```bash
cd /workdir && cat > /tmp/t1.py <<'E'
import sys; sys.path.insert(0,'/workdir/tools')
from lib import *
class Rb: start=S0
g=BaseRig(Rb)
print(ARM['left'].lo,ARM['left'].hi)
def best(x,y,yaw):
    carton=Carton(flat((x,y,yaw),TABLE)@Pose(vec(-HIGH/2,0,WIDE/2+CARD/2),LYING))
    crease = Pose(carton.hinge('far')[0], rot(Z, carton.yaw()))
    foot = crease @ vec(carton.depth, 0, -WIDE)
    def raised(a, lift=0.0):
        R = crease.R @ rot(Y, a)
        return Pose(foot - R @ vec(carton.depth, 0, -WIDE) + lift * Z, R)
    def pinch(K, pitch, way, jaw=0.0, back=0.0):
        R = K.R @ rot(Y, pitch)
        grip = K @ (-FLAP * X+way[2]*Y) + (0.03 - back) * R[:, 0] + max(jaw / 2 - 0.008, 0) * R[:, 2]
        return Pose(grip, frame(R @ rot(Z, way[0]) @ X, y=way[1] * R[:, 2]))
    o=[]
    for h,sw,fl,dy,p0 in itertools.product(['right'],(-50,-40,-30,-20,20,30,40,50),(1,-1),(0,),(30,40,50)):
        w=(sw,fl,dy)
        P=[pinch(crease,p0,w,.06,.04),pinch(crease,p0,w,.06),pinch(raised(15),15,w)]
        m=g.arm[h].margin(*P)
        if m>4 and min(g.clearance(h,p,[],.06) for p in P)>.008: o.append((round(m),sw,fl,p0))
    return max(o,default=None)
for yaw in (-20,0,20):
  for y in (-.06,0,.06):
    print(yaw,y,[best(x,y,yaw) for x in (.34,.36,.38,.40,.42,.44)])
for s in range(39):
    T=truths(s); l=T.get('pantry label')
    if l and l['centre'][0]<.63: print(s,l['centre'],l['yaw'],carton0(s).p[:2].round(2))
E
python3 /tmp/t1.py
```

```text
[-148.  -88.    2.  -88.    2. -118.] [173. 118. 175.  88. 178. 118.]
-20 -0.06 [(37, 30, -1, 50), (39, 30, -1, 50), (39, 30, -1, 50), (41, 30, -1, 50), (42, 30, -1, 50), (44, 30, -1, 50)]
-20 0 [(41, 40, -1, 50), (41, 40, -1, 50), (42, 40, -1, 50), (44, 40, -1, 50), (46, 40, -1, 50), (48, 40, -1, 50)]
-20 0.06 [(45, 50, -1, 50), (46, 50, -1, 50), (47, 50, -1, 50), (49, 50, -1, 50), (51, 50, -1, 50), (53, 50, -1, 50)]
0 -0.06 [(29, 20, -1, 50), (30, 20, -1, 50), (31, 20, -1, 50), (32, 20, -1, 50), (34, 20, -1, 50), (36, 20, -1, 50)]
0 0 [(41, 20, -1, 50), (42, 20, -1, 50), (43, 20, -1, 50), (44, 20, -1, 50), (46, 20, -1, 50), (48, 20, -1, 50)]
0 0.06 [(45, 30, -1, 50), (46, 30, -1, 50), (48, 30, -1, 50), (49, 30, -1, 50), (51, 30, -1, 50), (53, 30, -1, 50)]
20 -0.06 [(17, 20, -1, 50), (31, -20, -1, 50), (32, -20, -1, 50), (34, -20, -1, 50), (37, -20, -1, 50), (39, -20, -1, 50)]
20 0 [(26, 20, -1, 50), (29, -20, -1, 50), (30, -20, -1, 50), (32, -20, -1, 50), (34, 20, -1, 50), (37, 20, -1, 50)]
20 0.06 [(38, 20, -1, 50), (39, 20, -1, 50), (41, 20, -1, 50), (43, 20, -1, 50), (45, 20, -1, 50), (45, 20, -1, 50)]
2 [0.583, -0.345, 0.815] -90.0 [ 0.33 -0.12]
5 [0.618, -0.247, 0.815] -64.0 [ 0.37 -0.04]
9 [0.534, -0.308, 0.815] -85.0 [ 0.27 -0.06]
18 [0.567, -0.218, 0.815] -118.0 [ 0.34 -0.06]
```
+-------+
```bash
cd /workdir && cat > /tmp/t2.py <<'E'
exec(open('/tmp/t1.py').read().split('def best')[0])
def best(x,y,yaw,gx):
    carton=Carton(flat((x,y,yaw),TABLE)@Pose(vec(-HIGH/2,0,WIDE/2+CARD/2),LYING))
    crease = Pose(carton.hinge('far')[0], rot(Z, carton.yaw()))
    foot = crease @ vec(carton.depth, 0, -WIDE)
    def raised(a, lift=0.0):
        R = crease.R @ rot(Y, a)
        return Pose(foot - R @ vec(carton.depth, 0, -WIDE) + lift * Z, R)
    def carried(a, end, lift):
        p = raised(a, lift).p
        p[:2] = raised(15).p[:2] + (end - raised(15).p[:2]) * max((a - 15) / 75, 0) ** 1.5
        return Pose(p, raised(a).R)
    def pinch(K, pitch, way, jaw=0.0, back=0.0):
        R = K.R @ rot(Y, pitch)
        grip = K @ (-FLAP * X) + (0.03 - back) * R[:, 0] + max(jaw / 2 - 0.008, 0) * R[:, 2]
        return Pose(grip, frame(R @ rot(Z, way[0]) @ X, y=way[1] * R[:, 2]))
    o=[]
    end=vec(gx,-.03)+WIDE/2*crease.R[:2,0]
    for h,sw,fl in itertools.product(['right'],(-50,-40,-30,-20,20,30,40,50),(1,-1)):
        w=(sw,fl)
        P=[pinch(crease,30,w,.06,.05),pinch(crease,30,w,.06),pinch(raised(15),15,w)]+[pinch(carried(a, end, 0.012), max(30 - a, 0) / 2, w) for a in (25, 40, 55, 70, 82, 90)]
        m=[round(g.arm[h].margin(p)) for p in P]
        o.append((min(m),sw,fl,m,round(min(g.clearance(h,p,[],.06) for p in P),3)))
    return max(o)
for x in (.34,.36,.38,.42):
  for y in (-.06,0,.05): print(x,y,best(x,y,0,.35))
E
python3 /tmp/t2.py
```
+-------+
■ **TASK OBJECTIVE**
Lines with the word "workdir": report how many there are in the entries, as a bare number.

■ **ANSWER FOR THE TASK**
3